Five years on the streets of New York made me aware of the need for some method of bringing native New Yorkers to friendship with Puerto Ricans. Minister, teachers, social workers, all were submerged in a Spanish-speaking crowd. They needed to learn the language, but even more they needed to attune their ears and open their hearts to the anguish of a people who were lonely, frightened, and powerless.
Quite evidently the mere study of Spanish was not enough. The man who can construct sentences with words and grammar may be much further from reality than he who knows that he does not speak a language. I saw how intensely Puerto Ricans rejected the Americano who studied them for the purpose of “integrating them” in the city. They even refused to answer in Spanish, because behind his benevolence they sensed
the condescension, and often the contempt. A program was needed to help native New Yorkers to enter into the spirit of poverty.
In 1956 I became Vice Rector of the Catholic University of Puerto Rico and this gave me a chance to prepare people for work in the Spanish ghettos. We offered workshops combining the very intensive study of spoken Spanish with field experience and with the academie study of Puerto Rican poetry, history, songs, and social reality. Many of my students came at great personal sacrifice. More than half were priests, mostly below the age of thirty-five. They had decided to spend their lives among the poor in the inner city. It is now difficult to remember how the Catholic clergy then felt about its duty.
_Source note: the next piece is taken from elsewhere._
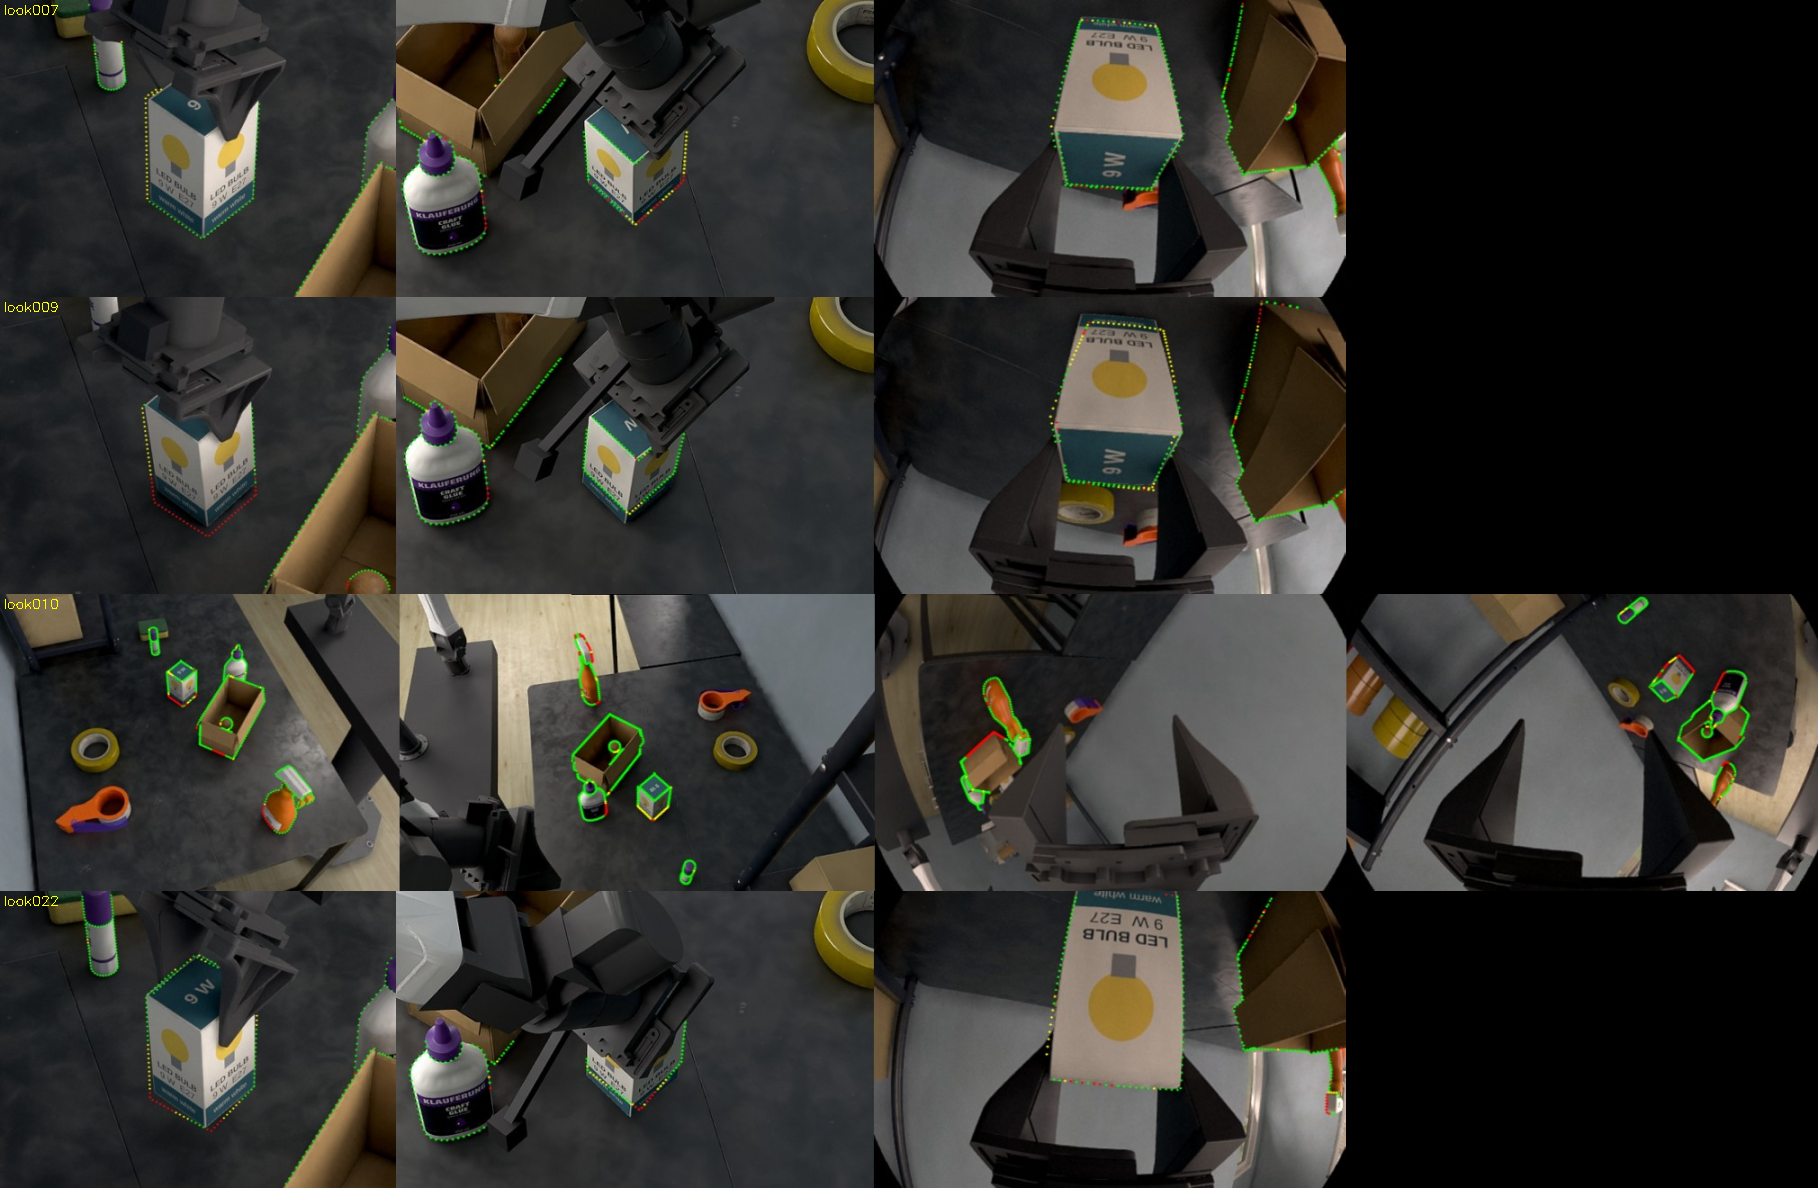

It was hard to convince an Irish-American pastor to permit his curate to spend his time on people who never came to church. The Spanish language was a potent tool for curates who wanted to use their time and the resources of the Church for work among the poor. Because—presumably—the Spanish language identified those poor who were born Catholics, and to whom the Church under no circumstances could deny cm equal share of its ministry. When seven years later the war on poverty broke out, a substantial number of recognized leaders and critics were these men who had met each other in Puerto Rico. With this group of students I could explore the deeper meaning involved in the learning of a foreign language. In fact, I believe that properly conducted language learning is one of the few
occasions in which an adult can go through a deep experience of poverty, of weakness, and of dependence on the good will of another. Every evening we gathered for an hour of silent prayer. At the beginning of the hour one of us would offer points for meditation. The following is one of the sessions recorded by a participant.
The science of linguistics has brought into view new horizons in the understanding of human communications. An objective study of the ways in which meanings are transmitted has shown that much more is relayed from one man to another through and in silence than in words. Words and sentences are composed of silences more meaningful than the sounds. The pregnant pauses between sounds and utterances become luminous points in an incredible void: as electrons in the atom, as planets in the solar system. Language is as a cord of silence with sounds the knots—as nodes in a Peruvian quipu, in which the empty spaces speak. With Confucius we can see language as a wheel. The spokes centralize, but the empty spaces make the wheel.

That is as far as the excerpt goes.